Sri Lanka: China's lending comes under fire as debt crisis leads to power outages and shortages of essential imports like medicines and foods

"China’s Lending Comes Under Fire as Sri Lankan Debt Crisis Deepens" 18 January 2022

A deepening debt crisis has left Sri Lanka struggling to pay for imports and stoked political controversy over Chinese lending to the South Asian nation as part of Beijing’s global Belt and Road infrastructure program. [...]

Sri Lanka’s debt problems have escalated over the last two years, as both its key foreign-exchange earners—tourism and remittances from abroad—were hit hard by the coronavirus pandemic.

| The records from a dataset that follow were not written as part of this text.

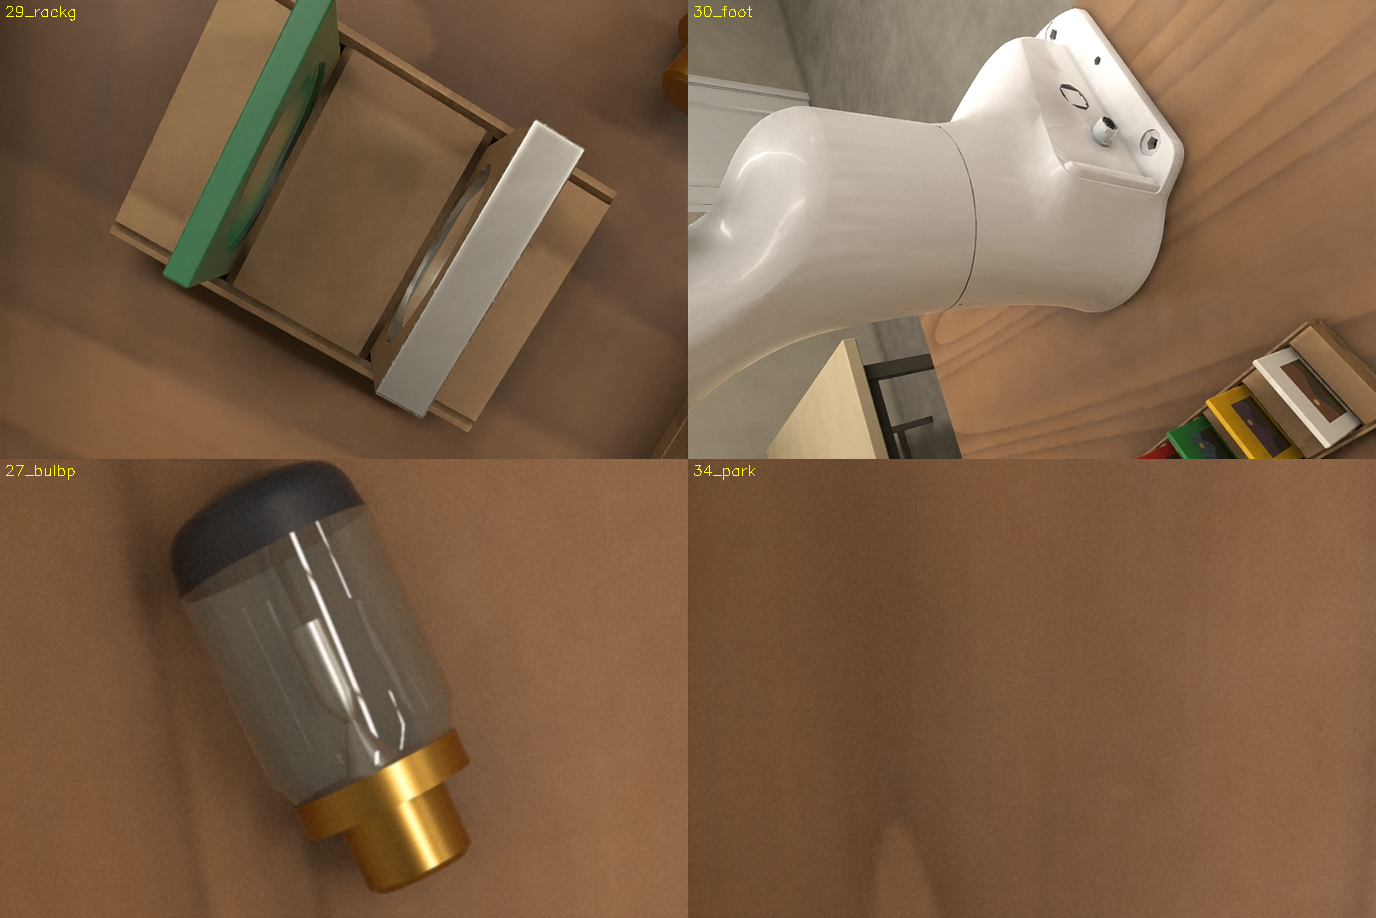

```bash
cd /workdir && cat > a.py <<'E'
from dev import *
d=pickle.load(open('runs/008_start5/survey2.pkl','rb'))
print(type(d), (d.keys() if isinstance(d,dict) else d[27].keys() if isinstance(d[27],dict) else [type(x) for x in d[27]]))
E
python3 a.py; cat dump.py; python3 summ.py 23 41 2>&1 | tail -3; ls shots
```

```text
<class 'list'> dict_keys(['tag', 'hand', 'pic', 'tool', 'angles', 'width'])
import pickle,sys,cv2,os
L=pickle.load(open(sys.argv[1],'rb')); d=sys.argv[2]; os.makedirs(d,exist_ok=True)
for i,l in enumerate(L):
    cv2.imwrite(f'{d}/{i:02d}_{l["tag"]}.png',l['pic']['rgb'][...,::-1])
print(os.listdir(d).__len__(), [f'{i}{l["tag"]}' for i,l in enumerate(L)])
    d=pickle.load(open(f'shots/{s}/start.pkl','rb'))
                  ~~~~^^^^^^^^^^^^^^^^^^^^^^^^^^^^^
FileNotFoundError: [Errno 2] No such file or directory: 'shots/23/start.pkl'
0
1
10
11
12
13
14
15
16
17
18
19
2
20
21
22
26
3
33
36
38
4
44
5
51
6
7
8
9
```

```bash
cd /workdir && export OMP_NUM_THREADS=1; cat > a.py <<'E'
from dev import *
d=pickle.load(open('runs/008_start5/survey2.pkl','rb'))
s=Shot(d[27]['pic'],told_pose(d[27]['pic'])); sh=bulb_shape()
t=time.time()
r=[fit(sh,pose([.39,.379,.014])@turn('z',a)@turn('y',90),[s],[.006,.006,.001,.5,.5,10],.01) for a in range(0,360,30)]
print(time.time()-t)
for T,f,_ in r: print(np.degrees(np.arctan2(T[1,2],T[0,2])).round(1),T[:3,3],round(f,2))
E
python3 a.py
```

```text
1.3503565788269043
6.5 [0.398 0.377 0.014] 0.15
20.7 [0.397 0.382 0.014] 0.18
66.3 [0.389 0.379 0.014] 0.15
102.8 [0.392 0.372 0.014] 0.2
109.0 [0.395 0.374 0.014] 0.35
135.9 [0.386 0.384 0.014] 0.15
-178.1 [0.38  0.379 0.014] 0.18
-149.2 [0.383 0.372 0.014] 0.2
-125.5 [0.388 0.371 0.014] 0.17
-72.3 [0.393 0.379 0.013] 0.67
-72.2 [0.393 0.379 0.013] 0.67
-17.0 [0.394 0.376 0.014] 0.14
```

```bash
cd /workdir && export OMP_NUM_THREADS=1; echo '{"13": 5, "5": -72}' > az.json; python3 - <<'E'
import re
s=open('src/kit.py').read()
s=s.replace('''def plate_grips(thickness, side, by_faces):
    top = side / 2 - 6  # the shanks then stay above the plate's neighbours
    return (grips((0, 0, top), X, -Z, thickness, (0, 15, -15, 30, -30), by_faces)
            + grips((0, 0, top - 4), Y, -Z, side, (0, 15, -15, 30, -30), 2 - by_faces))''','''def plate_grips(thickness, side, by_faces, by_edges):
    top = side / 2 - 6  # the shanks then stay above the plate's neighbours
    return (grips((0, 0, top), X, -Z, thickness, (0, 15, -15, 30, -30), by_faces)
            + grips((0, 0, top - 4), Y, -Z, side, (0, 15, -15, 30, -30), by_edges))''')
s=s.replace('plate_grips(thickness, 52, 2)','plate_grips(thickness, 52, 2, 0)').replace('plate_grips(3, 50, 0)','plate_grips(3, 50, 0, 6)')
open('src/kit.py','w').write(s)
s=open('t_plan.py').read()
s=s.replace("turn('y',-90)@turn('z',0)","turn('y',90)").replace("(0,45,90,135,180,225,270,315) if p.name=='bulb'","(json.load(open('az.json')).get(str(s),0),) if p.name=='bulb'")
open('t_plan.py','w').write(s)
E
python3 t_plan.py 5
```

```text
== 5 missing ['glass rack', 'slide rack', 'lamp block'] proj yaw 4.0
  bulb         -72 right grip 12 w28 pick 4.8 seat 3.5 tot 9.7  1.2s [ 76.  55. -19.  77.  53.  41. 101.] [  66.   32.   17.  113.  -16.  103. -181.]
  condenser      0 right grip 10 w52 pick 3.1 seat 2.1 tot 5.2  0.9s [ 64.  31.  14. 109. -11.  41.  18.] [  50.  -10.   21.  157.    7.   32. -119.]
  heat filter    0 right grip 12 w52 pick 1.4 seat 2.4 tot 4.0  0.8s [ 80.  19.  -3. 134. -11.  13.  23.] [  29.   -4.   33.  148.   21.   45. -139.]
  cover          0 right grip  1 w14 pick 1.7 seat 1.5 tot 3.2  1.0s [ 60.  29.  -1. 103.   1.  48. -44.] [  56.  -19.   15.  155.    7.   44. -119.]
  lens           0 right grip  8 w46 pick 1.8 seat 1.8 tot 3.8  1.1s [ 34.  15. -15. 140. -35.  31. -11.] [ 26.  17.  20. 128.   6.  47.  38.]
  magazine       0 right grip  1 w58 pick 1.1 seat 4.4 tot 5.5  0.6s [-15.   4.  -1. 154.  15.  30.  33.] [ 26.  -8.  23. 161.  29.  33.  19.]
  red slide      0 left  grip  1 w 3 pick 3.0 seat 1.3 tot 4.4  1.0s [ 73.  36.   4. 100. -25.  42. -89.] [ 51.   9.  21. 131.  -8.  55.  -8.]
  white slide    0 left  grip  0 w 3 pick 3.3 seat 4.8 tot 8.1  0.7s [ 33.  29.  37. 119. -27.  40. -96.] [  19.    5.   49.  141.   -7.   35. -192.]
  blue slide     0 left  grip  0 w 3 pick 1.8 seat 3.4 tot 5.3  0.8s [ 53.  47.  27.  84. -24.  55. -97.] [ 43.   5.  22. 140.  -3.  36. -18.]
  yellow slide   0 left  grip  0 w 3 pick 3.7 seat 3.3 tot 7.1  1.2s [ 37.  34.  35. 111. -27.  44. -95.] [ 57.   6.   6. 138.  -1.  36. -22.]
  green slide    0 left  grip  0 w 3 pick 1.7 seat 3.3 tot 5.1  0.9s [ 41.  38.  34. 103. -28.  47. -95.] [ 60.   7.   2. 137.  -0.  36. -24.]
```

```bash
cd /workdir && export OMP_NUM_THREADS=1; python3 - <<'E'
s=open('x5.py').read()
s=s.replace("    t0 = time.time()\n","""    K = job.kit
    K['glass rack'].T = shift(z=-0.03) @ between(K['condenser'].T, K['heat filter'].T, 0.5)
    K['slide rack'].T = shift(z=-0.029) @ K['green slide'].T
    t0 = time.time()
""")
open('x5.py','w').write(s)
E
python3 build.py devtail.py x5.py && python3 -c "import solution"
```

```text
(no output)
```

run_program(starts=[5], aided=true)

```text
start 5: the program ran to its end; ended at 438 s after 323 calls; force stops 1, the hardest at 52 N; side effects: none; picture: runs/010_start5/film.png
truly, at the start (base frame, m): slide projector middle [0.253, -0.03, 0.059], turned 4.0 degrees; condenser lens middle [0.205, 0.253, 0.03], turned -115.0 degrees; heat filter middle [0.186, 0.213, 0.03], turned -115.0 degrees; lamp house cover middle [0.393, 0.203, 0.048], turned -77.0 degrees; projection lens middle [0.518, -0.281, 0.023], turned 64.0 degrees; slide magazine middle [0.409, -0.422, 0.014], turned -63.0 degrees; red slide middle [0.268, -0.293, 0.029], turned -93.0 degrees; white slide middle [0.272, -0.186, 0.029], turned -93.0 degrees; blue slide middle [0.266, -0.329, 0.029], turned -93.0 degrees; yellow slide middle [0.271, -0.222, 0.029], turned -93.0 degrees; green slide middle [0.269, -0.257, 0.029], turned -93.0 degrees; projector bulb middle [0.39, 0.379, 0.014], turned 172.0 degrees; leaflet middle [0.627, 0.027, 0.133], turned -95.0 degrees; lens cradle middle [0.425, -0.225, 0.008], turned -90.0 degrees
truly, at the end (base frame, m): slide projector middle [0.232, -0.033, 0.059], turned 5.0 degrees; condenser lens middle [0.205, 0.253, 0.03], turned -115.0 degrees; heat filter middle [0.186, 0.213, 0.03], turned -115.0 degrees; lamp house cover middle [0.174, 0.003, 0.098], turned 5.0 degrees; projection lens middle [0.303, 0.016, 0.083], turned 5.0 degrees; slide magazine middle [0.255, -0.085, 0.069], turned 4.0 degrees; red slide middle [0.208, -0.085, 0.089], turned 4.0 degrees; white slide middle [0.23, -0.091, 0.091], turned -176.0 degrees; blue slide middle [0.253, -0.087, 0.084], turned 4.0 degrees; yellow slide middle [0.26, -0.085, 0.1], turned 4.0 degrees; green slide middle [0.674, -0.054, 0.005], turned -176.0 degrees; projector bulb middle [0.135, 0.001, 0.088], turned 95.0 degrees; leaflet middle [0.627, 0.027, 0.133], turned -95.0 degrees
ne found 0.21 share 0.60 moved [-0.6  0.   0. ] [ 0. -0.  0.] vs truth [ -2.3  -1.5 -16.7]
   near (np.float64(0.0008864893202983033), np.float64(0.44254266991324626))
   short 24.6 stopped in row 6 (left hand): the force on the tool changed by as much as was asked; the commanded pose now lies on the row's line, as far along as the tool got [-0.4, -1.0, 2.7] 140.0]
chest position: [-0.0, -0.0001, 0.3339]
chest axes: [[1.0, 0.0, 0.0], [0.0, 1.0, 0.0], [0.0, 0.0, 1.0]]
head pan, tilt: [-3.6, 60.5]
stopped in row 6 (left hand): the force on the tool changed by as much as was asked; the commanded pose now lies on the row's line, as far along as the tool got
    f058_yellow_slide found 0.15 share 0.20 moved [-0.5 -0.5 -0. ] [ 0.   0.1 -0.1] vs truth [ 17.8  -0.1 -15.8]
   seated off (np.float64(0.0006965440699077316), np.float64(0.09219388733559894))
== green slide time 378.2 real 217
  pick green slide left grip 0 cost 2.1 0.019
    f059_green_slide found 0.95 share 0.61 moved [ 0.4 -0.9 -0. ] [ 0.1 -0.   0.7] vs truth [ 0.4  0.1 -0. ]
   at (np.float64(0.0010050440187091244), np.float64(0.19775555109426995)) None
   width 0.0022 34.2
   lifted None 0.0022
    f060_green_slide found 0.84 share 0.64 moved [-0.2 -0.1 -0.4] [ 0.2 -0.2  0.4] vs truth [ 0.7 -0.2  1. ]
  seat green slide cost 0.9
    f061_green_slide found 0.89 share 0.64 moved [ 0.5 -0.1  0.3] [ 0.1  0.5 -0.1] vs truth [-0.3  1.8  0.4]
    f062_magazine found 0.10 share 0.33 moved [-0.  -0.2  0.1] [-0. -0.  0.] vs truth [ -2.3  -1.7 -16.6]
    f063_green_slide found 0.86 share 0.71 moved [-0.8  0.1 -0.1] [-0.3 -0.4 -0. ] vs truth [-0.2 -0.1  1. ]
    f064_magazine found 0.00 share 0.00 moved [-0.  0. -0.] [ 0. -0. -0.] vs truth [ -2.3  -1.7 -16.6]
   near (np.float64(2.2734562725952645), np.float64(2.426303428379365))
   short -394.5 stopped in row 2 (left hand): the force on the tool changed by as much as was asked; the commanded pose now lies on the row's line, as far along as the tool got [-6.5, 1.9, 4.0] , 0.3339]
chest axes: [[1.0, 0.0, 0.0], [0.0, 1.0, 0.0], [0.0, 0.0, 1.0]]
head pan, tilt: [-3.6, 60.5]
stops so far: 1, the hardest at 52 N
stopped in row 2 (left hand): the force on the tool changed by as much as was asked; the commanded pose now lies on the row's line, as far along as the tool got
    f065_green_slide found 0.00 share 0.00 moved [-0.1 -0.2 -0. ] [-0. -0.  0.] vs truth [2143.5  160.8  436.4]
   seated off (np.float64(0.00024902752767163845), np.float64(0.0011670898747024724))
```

Confronted with decade-high inflation, a weak currency and rising import costs, Mr. Rajapaksa declared an economic emergency in September, appointing the military to oversee the supply of basic staples such as rice and sugar, sold at government-guaranteed prices. Since November, Moody’s, Fitch and Standard & Poor’s ratings firms have all downgraded Sri Lanka sovereign credit score further into junk territory. [...]

“The forex situation has become so critical that [Sri Lanka] has no sufficient reserves to import even the essential imports like fuel, medicines, foods, and industrial raw materials,” said W.A. Wijewardena, a former Sri Lankan central bank deputy governor.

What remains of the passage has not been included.